In 1949 "The Hands of Mr. Ottermole" was selected by critics as the best mystery story of all time and thirty-five years later The Mystery Writers of America voted Thomas Burke's effort one of the top four mystery and suspense tales for its Mystery Hall of Fame. The story continues to appear in anthologies as one of the classics of the field.

This may perplex readers who are not critics, crime writers or aficionados of the genre's past glories. Today they may find "The Hands of Mr. Ottermole" sensational, melodramatic and overheated, in the vein of genre writers trying to appear more mainstream.

Still readers are bound to be pleasantly surprised by its twisted, and potentially brutal, ending—which is still effective.

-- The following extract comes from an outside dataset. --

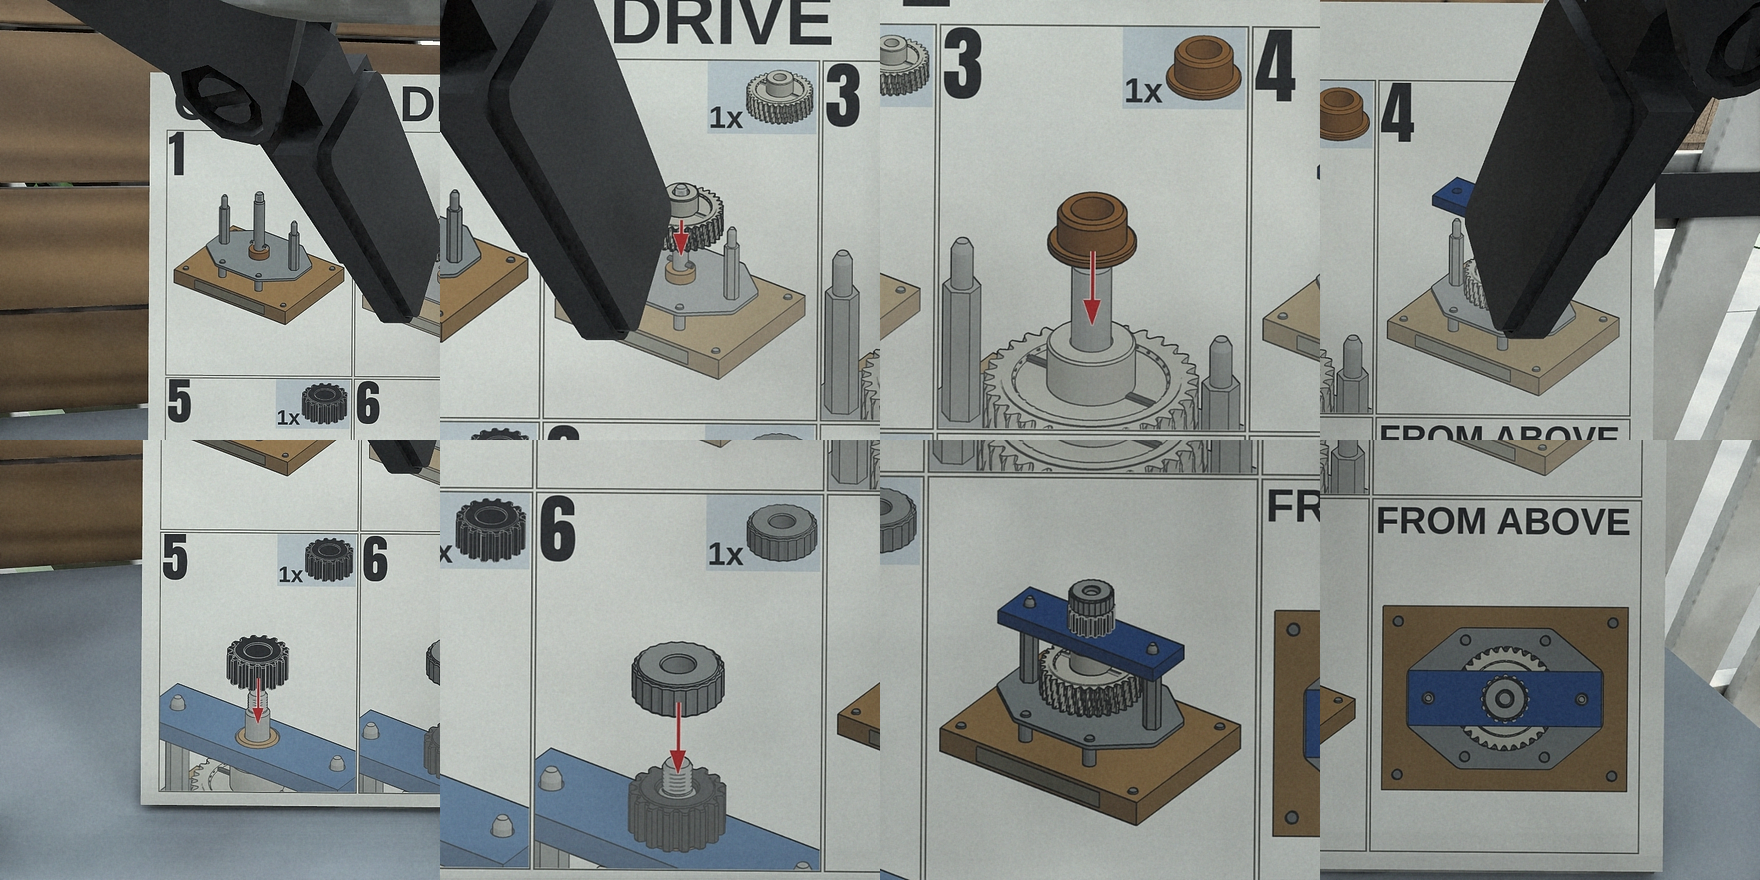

Apart from that clever denouement, the virtues of this story lie largely in the writing (no surprise there), but specifically in how different the writing is from everything else in the crime and mystery field in 1931:

• Both the comfortable drawing-room style of the British tradition and the rat-a-tat approach of the emerging American hardboiled style are eschewed in favour of something more like an intense literary effect, dense with psychological insight and sociological commentary. (This seems akin to what several decades later Harlan Ellison attempted in the science fiction field with work like his Deathbird Stories.)

• The crimes—a series of strangulations in London—are without connection. They present no pattern to enable the success of a procedural investigation.

• The killer is without motive or remorse. This may be standard in crime tales today, abounding with psychopathic serial killers, but back then fictional murders were most often performed by ladies and gentlemen who had their rationales. Sexual jealousy, adultery, inheritances, blackmail, disputed wills—none of the usual motives apply in this case.

• The killer is finally identified not by a more clever detective but mainly by accident. (Notice, I said "identified", not "caught". Another departure from the usual.)

Brilliant misdirection

These and other features are such that "The Hands of Mr. Ottermole" is often thrown into the horror and fantasy camps, though actually there are no supernatural elements in the story. It only seems there must be because the tale seems so irrational, compared to other detective stories of its time.

The creative narration of the story is itself discombobulating, jumping around among the perspectives of the author and the killer and the victims and an investigating reporter—but accomplished more elegantly than this sounds. It even switches to second person at one point to warn a victim away (in vain).

The title itself is also a subtle bit of misdirection, naming the killer in a way that leads you away from the killer's identity. And the story's text is managed brilliantly to continue misleading you without you noticing it. (At least without me noticing it.)

Burke is often derided as a sensationalist hack and there were times reading "The Hands of Mr. Ottermole" for the first time I thought it was really going over the top. But, maybe because I have a fondness for hacks who ply their trade honestly, overall I found the prose enchanting.

 It's been done better since then—the style and all those unusual features have been adopted by many writers over the past century—but this odd story can be revered for being ahead of its time.